“But they’ve been mighty good to us since then,” went on Pudge. “They have allowed us to have a substantial hangar built after our own peculiar pattern within reach of the water here at Dunkirk, though we are not so many miles away from where the Allies are fighting the Kaiser’s men who are in Belgian trenches.”

“Yes,” added Billy Barnes, who had once been a lively reporter, now a member of the aëroplane manufacturing company engaged in making the remarkable type of airships invented by Pudge’s scientific father, Doctor Perkins, “and during these weeks we’ve been able to get our machine together, so that right now it’s in prime condition for making a flight on the sea or in the air.”

“Whisper that next time, Billy,” cautioned Frank, casting a quick glance about him as the three boys continued to walk along the road leading out of Dunkirk, which in places even skirted the water’s edge.

“Why, what’s up, Frank?” exclaimed the talkative Billy. “Do you think these bushes and trees have ears?”

“No, but there might be some sharp German spy hanging around this place,” replied the other earnestly. “You know they do say they’re everywhere. I’ve heard British soldiers in Calais and Dunkirk tell of mysterious strangers who disappeared when approached as if they were made of smoke. This spy system the Kaiser’s men have down to a fine point. It’s hard to keep anything from being carried to German Headquarters these days.”

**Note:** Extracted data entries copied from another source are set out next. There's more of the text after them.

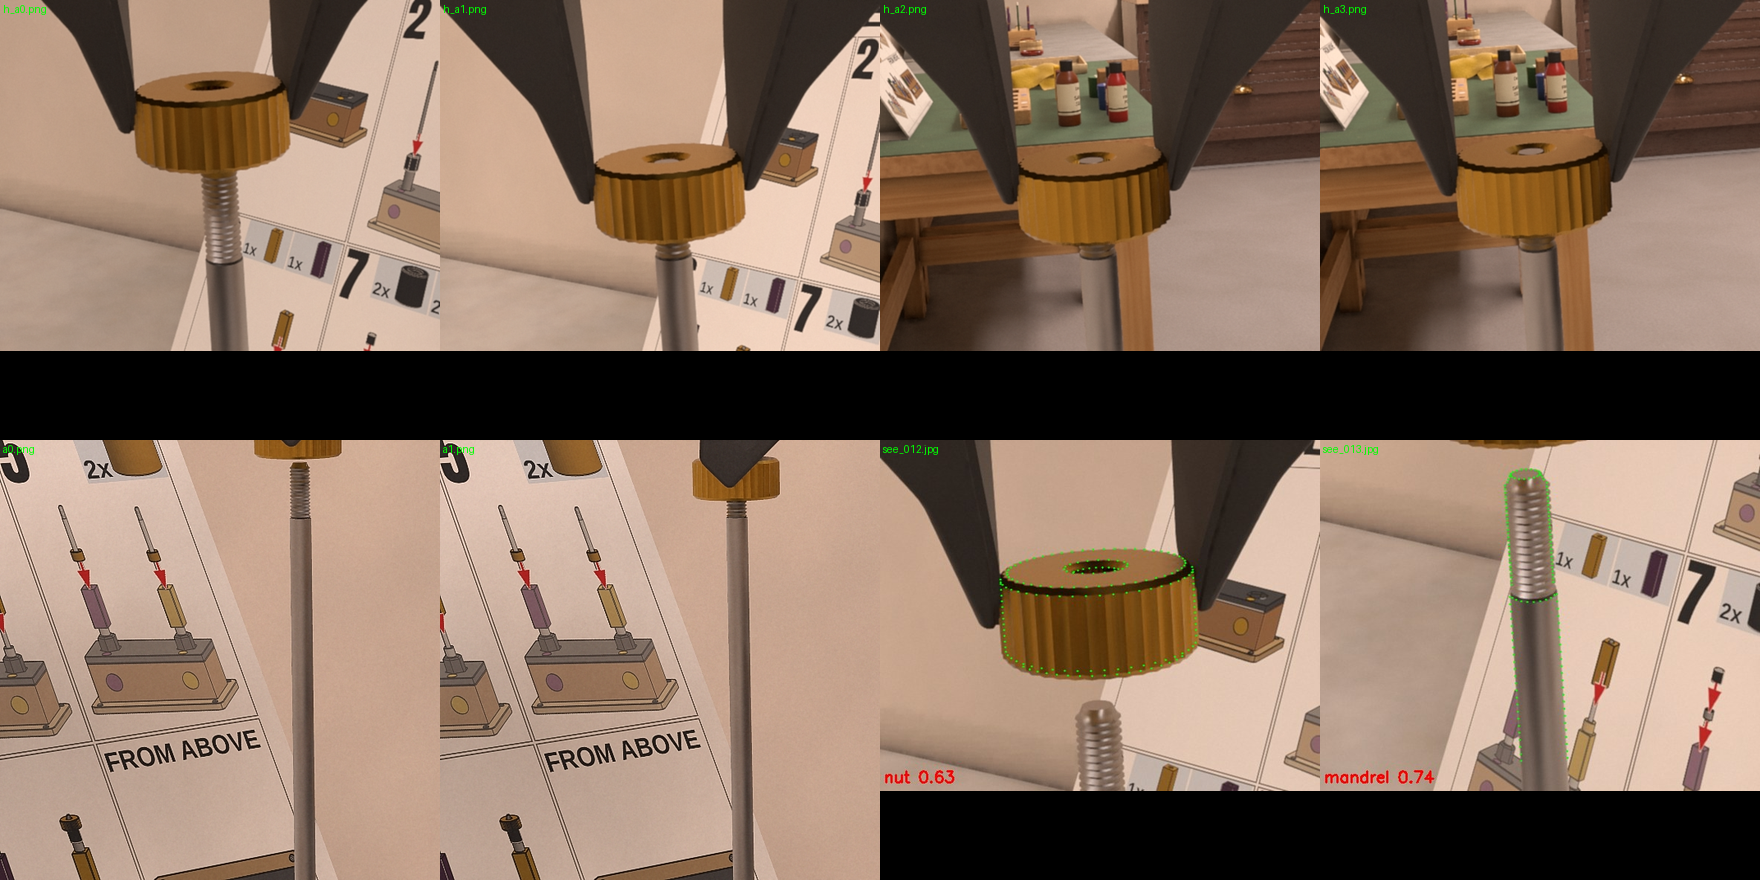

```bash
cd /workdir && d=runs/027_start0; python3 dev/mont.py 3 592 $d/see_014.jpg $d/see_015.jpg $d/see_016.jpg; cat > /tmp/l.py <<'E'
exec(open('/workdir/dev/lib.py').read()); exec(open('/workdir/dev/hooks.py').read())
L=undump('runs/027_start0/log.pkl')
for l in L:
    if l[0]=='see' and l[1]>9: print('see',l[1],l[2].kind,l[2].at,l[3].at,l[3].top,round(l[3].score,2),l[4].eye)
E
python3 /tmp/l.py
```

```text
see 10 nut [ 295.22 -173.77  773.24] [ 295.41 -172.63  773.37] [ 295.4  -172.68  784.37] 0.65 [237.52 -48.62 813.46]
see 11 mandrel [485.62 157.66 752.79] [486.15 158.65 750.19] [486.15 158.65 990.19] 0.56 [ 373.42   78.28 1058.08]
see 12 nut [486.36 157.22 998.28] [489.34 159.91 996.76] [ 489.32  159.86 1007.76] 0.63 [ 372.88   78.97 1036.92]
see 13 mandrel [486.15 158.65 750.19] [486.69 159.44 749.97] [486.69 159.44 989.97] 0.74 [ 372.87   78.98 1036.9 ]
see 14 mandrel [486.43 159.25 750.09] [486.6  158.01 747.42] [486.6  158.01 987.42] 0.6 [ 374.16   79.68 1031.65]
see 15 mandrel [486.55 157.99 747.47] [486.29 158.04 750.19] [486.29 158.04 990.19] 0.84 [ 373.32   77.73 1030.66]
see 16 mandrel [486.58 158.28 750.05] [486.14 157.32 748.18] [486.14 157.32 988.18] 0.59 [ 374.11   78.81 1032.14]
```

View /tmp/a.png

“Still, there are a lot of things they haven’t learned before they happened,” declared Billy. “That first British army of some eighty thousand soldiers came over to France, and nobody knew a thing about it until they were on the firing line. But, Frank, do you reckon the Germans have been watching the three of us working here with our hangar and hydro-aëroplane?”

“I’m as sure of it as I am of my own name,” declared the other firmly. “Why, the very fact that our hangar differed so much from ordinary ones, being so much larger for one thing, would make them suspect. Then there has been a heap of talk going on about this wonderful airship of ours, which was carried, every word of it, to German Headquarters.”

“Batter and butterflies!” spluttered Pudge, who seemed addicted to strange exclamations, especially when excited, “we’ll certainly have to watch out, then, now that our wonderful Sea Eagle is in working order.”

“Yes,” said Billy Barnes earnestly, “it would be a tough joke on the company to have some clever thieves get away with it, just when we are ready to show the French Government that it is away above ordinary seaplanes.”

“There’s the hangar, boys,” remarked Frank, with a vein of relief in his voice, as though grave fears may have been giving him more or less uneasiness. “Stir your stumps, Pudge, and we’ll soon be under our own roof. I may have a suggestion to make after we’ve looked around a bit that I hope both of you will agree with.”